Bundesrat Albert Rösti spart nicht mit Lob. Die Energiebeschlüsse nennt er «eine Riesenleistung des Parlaments». Wohl wissend, dass er massgeblichen Anteil daran hat. Rösti nämlich hat seit seinem ersten Amtstag als Bundesrat auf einen «Deal» hingearbeitet, der da heisst: die Energievorlage entschlacken. Keine umfassende Solarpflicht für alle Gebäude. Im Gegenzug aber auch keinen «Angriff» aufs Restwasser. Stauseebetreiber also dürfen nicht mehr Wasser für die Stromproduktion nutzen als bisher vorgesehen.
Die vier Knackpunkte
Es hat geklappt: Röstis Taktik ist aufgegangen, die Energievorlage ist auf der Zielgeraden. Doch bringt sie der Schweiz tatsächlich genügend Strom? Das sind die vier grossen Fragen:
- Kommen die Wasserkraftprojekte? Die Vorlage beschleunigt 16 ausgewählte Wasserkraftprojekte – zum Beispiel auf der Grimsel oder in Zermatt. Im Beschwerdefall müssen Gerichte das Interesse am Strom aus diesen Projekten höher gewichten als den Naturschutz. Die Frage ist bloss: Verzichten die grossen Naturschutzorganisationen nun wie im Vorfeld versprochen auf Einsprachen?
- Ist die Bevölkerung an Bord? Auch für Wind- und Solaranlagen hat das Parlament Hürden aus dem Weg geräumt. Doch lokal gibt es Widerstände. Exemplarisch vor zwei Wochen im Unterwallis, wo Grüne, SP und SVP Hand in Hand schnellere Verfahren für alpine Solarparks zu Fall brachten.
- Reicht es ohne Solarpflicht? Fast alle Szenarien für eine CO₂-neutrale Schweiz setzen voraus, dass sämtliche geeigneten Dächer Strom produzieren. Jetzt aber wird nichts aus einer nationalen Solarpflicht für alle Häuser, und die Empfehlungen der Kantone sind nicht verbindlich.

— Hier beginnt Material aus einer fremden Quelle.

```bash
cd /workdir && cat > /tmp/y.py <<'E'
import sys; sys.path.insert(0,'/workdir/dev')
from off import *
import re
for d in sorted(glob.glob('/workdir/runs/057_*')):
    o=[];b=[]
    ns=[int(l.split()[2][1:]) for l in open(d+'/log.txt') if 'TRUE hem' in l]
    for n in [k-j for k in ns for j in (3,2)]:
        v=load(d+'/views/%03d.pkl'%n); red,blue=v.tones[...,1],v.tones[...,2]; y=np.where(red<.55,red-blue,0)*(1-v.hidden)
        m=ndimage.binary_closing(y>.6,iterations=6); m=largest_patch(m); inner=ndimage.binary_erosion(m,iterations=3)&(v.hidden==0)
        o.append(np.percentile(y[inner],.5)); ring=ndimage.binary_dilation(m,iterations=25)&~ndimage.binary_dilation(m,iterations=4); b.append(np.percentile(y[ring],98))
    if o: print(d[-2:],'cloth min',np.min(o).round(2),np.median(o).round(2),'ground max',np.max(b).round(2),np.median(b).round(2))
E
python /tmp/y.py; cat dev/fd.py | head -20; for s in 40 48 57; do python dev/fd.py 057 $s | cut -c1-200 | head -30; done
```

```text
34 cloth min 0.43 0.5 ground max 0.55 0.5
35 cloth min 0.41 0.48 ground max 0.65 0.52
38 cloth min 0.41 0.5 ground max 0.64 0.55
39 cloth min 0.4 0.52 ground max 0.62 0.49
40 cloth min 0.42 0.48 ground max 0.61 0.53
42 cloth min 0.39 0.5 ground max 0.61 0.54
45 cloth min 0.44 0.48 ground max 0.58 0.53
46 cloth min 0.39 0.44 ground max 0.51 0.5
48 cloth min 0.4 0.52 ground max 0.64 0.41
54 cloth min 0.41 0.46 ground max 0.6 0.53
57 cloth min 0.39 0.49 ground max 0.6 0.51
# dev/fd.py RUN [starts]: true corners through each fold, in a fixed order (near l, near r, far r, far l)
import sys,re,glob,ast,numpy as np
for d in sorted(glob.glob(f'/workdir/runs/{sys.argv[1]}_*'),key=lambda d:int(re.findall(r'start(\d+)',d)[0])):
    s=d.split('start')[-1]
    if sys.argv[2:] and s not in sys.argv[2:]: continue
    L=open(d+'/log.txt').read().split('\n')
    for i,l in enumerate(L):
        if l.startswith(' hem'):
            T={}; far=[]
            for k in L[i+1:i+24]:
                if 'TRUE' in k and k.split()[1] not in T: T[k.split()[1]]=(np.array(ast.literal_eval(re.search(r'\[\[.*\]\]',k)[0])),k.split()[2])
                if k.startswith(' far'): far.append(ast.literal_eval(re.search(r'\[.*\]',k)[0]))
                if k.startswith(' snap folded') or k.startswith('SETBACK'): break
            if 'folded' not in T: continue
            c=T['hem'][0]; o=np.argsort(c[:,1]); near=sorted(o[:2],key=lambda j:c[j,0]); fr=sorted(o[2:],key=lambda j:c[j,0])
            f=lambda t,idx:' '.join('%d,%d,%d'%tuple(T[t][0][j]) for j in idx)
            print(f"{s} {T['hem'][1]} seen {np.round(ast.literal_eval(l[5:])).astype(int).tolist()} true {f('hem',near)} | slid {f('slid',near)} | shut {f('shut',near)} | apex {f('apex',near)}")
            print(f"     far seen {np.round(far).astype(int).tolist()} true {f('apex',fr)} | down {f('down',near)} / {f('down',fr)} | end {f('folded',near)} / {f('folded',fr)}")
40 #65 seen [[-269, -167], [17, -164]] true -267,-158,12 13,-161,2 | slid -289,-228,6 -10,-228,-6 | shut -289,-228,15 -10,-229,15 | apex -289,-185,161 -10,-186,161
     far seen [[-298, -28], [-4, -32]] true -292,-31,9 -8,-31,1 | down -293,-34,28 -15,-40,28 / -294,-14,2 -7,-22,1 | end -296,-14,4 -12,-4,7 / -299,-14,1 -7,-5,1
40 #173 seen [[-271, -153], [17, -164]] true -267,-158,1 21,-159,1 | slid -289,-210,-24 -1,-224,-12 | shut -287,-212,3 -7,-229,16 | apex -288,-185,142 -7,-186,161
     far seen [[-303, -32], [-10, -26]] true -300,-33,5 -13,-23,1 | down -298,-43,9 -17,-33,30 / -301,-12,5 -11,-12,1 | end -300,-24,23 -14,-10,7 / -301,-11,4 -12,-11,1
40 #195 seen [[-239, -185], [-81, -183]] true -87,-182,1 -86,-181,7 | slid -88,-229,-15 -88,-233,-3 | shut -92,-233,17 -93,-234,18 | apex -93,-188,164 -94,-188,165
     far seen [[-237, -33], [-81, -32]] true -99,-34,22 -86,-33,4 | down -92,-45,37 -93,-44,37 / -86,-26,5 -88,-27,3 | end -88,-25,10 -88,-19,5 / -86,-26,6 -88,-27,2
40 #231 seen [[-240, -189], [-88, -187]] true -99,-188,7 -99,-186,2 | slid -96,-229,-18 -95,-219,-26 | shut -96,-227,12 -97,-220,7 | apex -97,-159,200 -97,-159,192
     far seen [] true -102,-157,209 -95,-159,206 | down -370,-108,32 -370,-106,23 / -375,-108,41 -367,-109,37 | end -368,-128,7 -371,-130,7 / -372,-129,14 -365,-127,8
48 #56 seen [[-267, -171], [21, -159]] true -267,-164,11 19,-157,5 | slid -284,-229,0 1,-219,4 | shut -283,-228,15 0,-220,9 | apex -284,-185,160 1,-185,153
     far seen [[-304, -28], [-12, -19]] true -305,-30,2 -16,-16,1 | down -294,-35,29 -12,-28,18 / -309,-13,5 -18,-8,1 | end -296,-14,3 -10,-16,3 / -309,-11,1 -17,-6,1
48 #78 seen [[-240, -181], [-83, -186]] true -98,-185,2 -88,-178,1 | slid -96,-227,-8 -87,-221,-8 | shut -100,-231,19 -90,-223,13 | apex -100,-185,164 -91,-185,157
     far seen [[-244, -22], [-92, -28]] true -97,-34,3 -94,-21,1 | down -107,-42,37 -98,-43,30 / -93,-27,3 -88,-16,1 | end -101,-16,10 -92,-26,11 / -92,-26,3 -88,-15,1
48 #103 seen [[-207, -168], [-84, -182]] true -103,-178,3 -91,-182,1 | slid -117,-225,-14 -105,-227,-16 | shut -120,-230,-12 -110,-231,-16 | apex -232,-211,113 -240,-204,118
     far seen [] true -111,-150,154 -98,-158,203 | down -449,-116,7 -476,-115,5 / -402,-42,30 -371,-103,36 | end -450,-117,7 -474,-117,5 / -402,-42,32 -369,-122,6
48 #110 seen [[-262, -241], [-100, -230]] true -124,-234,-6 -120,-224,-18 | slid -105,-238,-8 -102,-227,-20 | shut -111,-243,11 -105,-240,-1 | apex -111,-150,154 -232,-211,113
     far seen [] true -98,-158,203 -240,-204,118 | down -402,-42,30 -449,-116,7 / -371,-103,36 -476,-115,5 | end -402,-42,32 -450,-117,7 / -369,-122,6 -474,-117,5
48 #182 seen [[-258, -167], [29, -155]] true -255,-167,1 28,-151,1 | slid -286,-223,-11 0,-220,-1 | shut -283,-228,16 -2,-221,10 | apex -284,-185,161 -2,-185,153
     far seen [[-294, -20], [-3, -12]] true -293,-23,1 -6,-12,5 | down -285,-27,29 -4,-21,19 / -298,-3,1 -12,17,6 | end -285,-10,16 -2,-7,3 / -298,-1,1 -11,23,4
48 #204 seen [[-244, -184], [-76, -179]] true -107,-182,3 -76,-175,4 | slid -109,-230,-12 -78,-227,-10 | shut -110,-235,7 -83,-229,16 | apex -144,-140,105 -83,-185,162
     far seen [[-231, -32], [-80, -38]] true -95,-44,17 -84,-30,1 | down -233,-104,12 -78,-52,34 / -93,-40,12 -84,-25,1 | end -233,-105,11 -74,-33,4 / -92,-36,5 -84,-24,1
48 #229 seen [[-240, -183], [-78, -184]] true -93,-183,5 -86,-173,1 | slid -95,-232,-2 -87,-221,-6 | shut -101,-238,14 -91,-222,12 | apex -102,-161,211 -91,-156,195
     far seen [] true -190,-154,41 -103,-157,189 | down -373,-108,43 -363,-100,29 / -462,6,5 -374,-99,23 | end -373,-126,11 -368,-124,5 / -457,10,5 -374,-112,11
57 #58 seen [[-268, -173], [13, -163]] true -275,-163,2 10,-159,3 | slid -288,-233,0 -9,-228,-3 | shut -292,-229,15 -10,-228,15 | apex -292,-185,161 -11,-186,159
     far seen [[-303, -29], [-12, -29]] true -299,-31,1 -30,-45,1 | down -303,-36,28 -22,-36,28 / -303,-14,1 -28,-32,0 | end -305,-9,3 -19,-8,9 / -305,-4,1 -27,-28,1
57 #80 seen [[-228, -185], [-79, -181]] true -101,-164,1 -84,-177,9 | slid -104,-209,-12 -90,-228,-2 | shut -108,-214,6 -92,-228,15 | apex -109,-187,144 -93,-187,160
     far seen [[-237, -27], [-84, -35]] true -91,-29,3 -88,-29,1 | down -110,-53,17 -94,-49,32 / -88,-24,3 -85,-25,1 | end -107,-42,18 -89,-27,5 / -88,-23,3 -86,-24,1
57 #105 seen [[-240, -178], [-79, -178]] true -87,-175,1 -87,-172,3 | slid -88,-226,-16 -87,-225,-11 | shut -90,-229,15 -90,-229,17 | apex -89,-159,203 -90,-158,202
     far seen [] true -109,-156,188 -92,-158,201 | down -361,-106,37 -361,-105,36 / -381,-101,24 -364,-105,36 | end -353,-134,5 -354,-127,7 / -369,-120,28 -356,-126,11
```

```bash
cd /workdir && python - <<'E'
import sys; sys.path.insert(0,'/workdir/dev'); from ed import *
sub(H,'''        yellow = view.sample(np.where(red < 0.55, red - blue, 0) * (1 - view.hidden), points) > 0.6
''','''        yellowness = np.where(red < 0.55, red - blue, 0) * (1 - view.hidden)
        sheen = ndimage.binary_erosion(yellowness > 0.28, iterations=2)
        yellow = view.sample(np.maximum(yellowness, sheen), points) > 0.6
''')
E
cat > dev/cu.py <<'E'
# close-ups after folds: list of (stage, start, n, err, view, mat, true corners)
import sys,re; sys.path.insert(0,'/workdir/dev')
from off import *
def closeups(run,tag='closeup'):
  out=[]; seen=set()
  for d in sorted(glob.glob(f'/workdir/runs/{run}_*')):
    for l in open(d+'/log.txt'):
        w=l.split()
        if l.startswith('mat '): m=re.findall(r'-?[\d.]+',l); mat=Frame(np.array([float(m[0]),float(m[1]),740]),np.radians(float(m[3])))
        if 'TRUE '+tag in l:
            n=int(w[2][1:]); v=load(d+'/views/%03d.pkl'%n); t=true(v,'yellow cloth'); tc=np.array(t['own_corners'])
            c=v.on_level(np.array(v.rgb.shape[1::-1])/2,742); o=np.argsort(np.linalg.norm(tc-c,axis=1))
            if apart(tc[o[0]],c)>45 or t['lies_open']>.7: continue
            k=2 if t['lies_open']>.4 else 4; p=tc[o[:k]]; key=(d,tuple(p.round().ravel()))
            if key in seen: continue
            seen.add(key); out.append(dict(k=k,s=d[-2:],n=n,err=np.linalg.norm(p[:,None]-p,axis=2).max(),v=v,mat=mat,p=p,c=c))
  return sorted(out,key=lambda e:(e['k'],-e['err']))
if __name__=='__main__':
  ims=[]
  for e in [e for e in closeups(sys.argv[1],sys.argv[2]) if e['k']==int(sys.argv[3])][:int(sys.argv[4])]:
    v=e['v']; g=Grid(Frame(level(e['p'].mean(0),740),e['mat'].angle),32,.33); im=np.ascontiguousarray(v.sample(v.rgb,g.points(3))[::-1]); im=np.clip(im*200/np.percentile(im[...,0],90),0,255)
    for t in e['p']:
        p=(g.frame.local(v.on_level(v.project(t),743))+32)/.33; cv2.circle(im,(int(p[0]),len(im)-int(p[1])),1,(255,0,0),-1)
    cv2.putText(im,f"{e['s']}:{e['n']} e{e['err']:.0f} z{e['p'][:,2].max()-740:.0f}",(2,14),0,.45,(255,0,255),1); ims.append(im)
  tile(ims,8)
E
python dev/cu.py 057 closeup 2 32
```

- Ist das bezahlbar? Es fliesst zusätzliches Geld für neue Kraftwerke – Geld aus der Stromabgabe. Diese werde nicht aufschlagen, verspricht das Parlament. Mehrkosten für die Konsumenten aber wird es wohl beim Stromnetz geben: denn mehr erneuerbare Energie bedingt ein dichteres Netz.
AKW – der Elefant im Raum
Die Atomkraft ist kein Thema in der Vorlage, omnipräsent ist sie dennoch: weil offen ist, ob die neuen Produktionsziele für erneuerbaren Strom dereinst erreicht werden. Und ob es nicht sogar noch mehr Strom braucht als in den Zielen festgeschrieben. Die SVP und Teile der FDP rufen nach neuen AKW. Und Albert Rösti? Er habe im Moment kein Interesse an einer Kernkraft-Debatte, erklärte er jüngst. Der Energieminister wartet ab, ob «seine» Energievorlage fruchtet. Ist dies innert vier bis fünf Jahren nicht der Fall, behält er sich laut eigenen Angaben andere Optionen vor. Aus seiner Offenheit für die Nukleartechnologie macht Rösti auch als Bundesrat kein Geheimnis.
Atominitiative als Vehikel?
Bald schon landet die Atomfrage ohnehin auf dem Schreibtisch des Energieministers: Die Initianten der atomfreundlichen «Stopp Blackout»-Initiative haben nach eigenen Angaben bereits über 100'000 Unterschriften beisammen. Womöglich eine Gelegenheit für Albert Rösti, die Atomfrage mit einem Gegenvorschlag auf den Tisch zu bringen.